Через переводчицу нас стали расспрашивать. Потом велели показать, что у нас есть в карманах. Мария вынула молитву, я– фотографии родителей. Записали наши данные и я стала Остапчук Галиной рождения 2 мая 1925 года. Фамилию я взяла мамину девичью, а день рождения – брата, чтобы не запутаться. Нам сказали ожидать. Вскоре пришел пекарь, и имея возможность выбора, забрал к себе на работу Марию, она была поплотней. Я ожидала долго. Поездом приехал хозяин, Герман Шродер из села, он посмотрел на худое длинное создание весом 47 кг при росте 167 см. Через переводчицу выяснил, что я никогда не работала в селе, почесал за ухом, подумал. Но выбора не было и мы поехали в с. Франкенроды. Приехали вечером. Нас ожидали ужинать. Меня встретили хорошо, после ужина дочь Маргарет показала мне мою комнатку, где стояла кровать и маленький столик. На мигах объяснили, что встают она в 7 часов. И началась новая работа. Я научилась доить коров. У хозяев их было восемь, две из них доила я. Убирала дом, кроме хозяйских комнат, весной пахали, сеяли, садили овощи. Я работала вместе с ними в поле. Земли было много, лошадь забрали на фронт и все работы делали коровы. В селе работать мне было легче. В трех других семьях работали наши девушки и в воскресные дни мы с ними свободно общались. Потом, через месяц или два, в село приехал фотограф, сфотографировал меня на рабочую книжку, которую мне выдали на руки. Никаких признаков войны в селе не было, только позже приехали беженцы. И в нашем доме поселилась молодая женщина. Село было далеко от больших городов. Только однажды неподалеку от села упала бомба и взрывной волной на окраине немного повредило несколько домов и Кирху. Потом нам сказали, что территорию заняли американские войска, но в селе их не видели. И наконец — День Победы! Действительно, был «День Победы со слезами на глазах!» – как в песне.

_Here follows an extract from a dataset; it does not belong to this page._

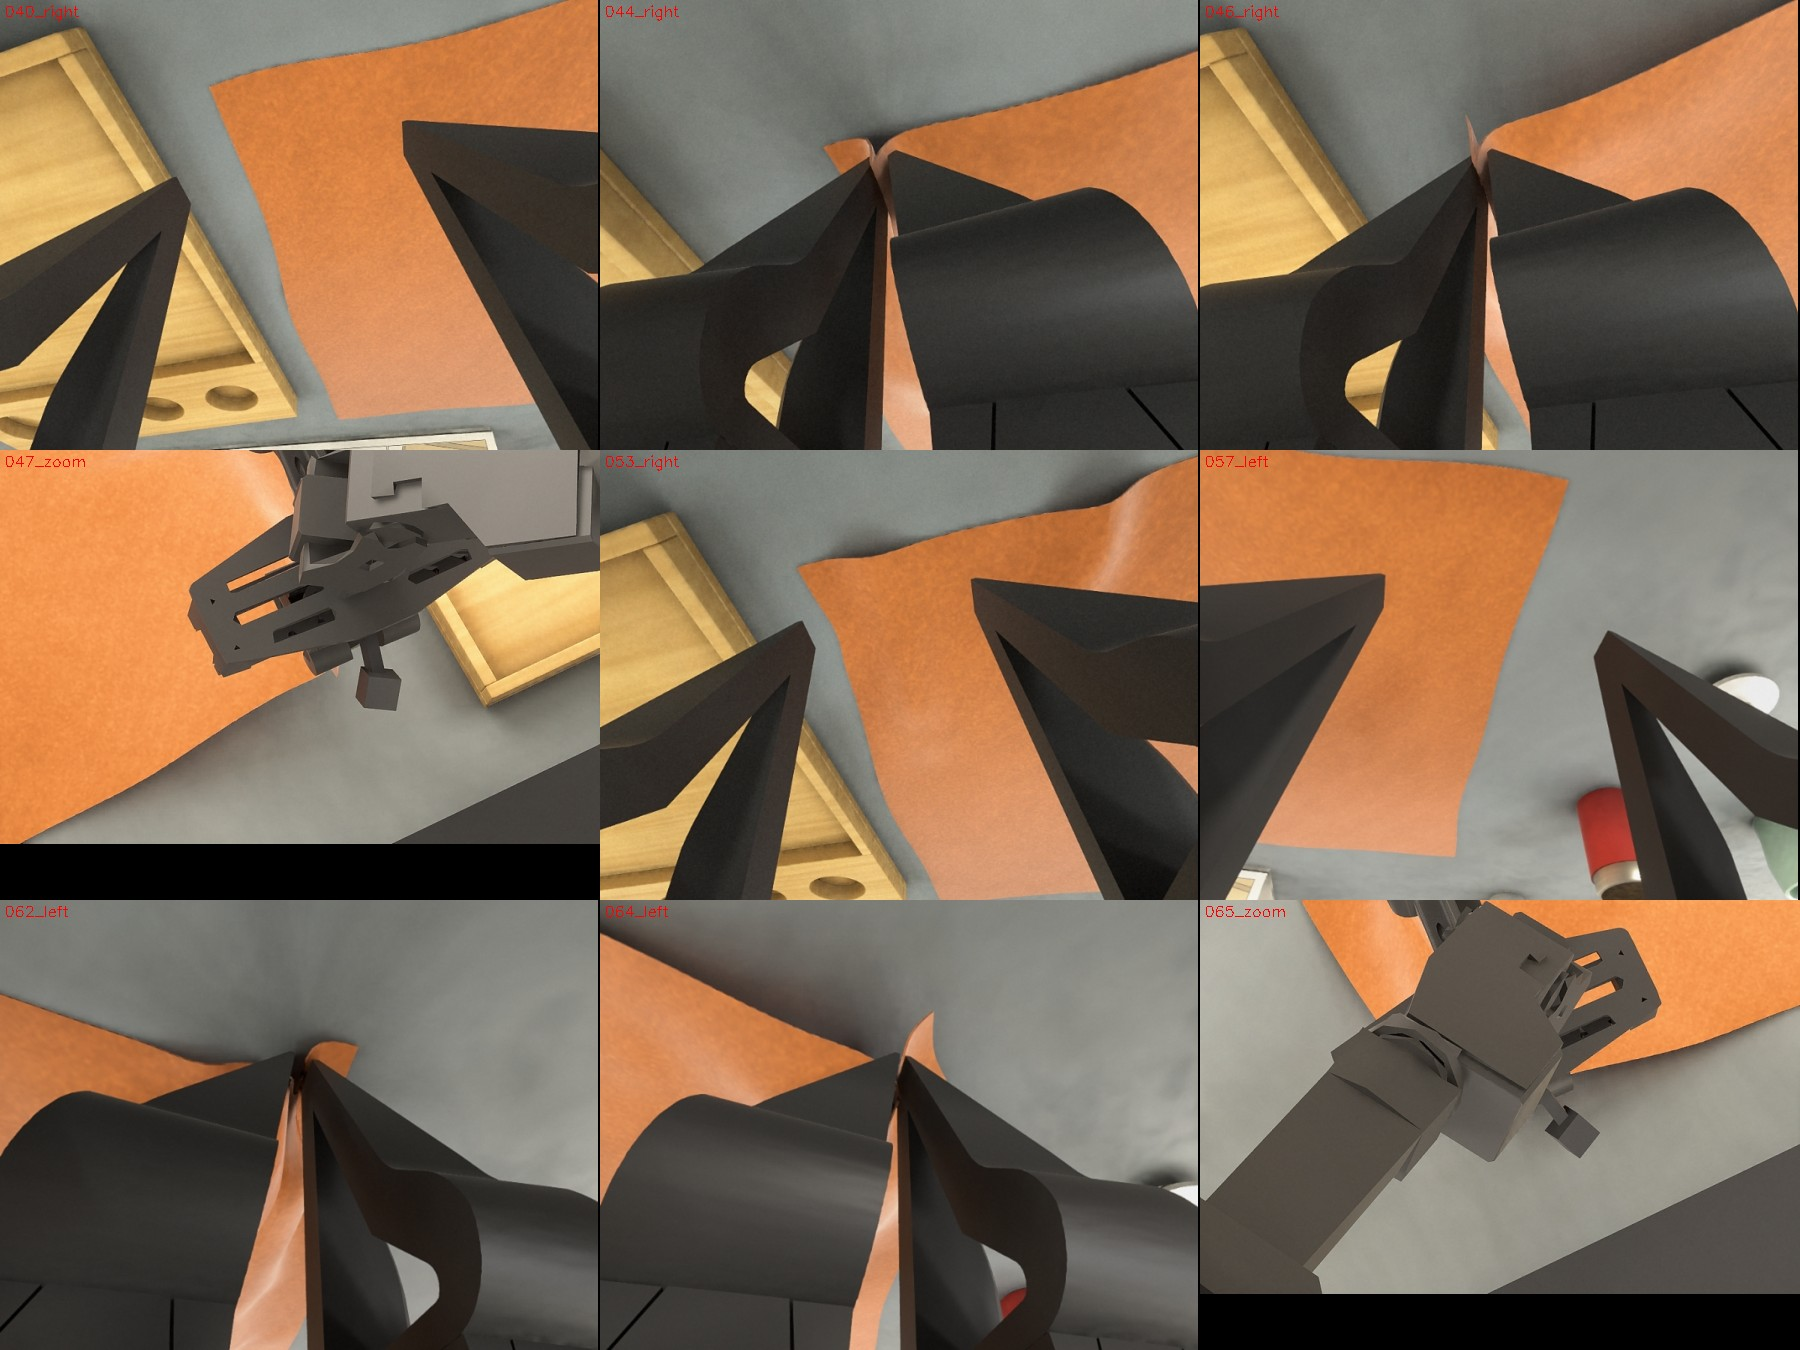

Долгим и сложным был путь домой, но радостным. Я очень волновалась, когда в г. Опельн нас проверяла фильтрационная комиссия КГБ, ведь у меня только рабочая книжка на чужую фамилию, но с моей фотографией. Меня подробно обо всем расспросили, рассмотрели фотографии родителей, сестер, братьев. Книжку, очевидно, оставили в деле. Я с трепетом ожидала результата и сколько было радости, когда через несколько дней я получила направление в Киев! Домой я попала только 19 августа 1945 г. С горечью узнала, что погиб на фронте муж старшей сестры и она осталась с двумя детьми. Братья живы. Я работала, училась в вечерней школе, окончила 10 классов, потом заочный техникум легкой промышленности. У сестры все сложилось хуже – прямо с Германии ее отправили на лесоразработки и домой попала нескоро.
И сейчас, когда слышу о бесконечных войнах, хочется сказать: «Опомнитесь, люди, мы созданы для любви и созидания, а не для того, чтоб причинять страдания друг другу!»